En la sección mediana se incluirá la referencia al acontecimiento jubilar: Sancti Petri Templum Iubilaeum 2025
Financiada con donativos de los devotos
Uno de los aspectos más destacados del proyecto es su financiación: la lámpara será posible gracias a las limosnas y donativos aportados por los fieles. “Cada ayuda, grande o pequeña, se ha sumado para dar forma a una luz que brillará en nuestra iglesia como memoria de una comunidad unida”, subrayan desde la parroquia.
La comunidad parroquial destaca que la pieza será “única” precisamente por su carácter colectivo y por el valor simbólico que tendrá como recuerdo permanente del Año Santo.

Un proyecto con dimensión social
El encargo al taller del centro penitenciario aporta, además, una dimensión social al proyecto.

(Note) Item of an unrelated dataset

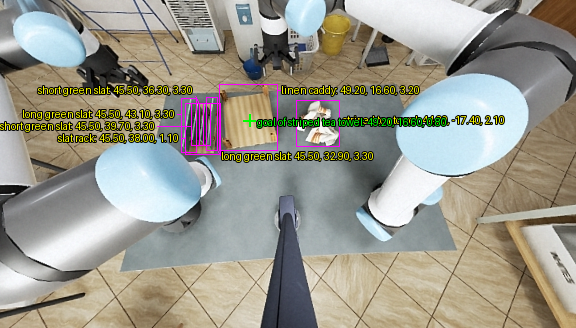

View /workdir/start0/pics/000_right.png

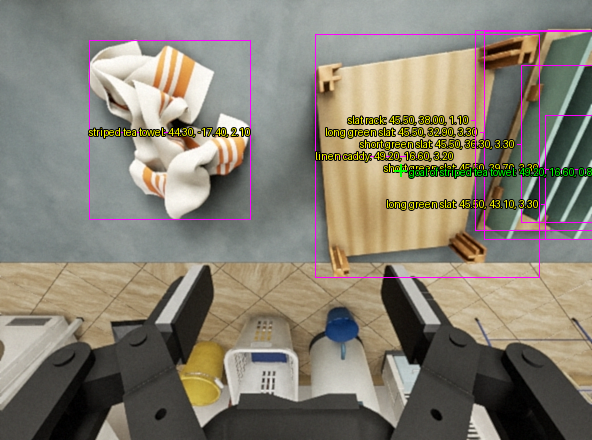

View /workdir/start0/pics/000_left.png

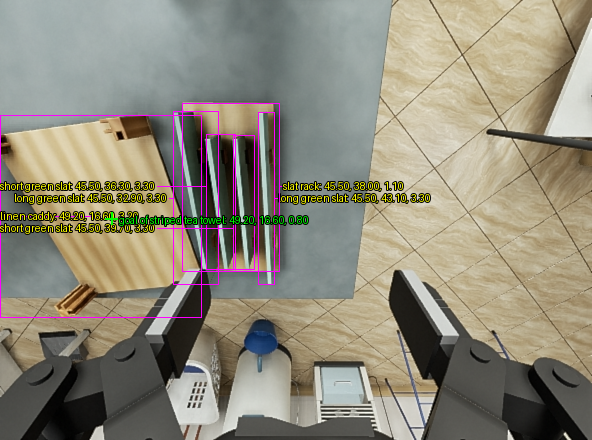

La lámpara está siendo elaborada por personas privadas de libertad, en un trabajo que, según la parroquia, representa “un camino de reinserción y segundas oportunidades”.
“Es una colaboración que va más allá de la artesanía”, explican. “Cada detalle está hecho con dedicación y es un testimonio de que el trabajo en comunidad puede transformar realidades”.
Con esta iniciativa, San Pedro de Cadoalla busca conservar una señal visible y duradera del Jubileo de 2025: una lámpara que, además de iluminar el templo, recordará a quienes peregrinen en el futuro el significado de aquel año para la comarca.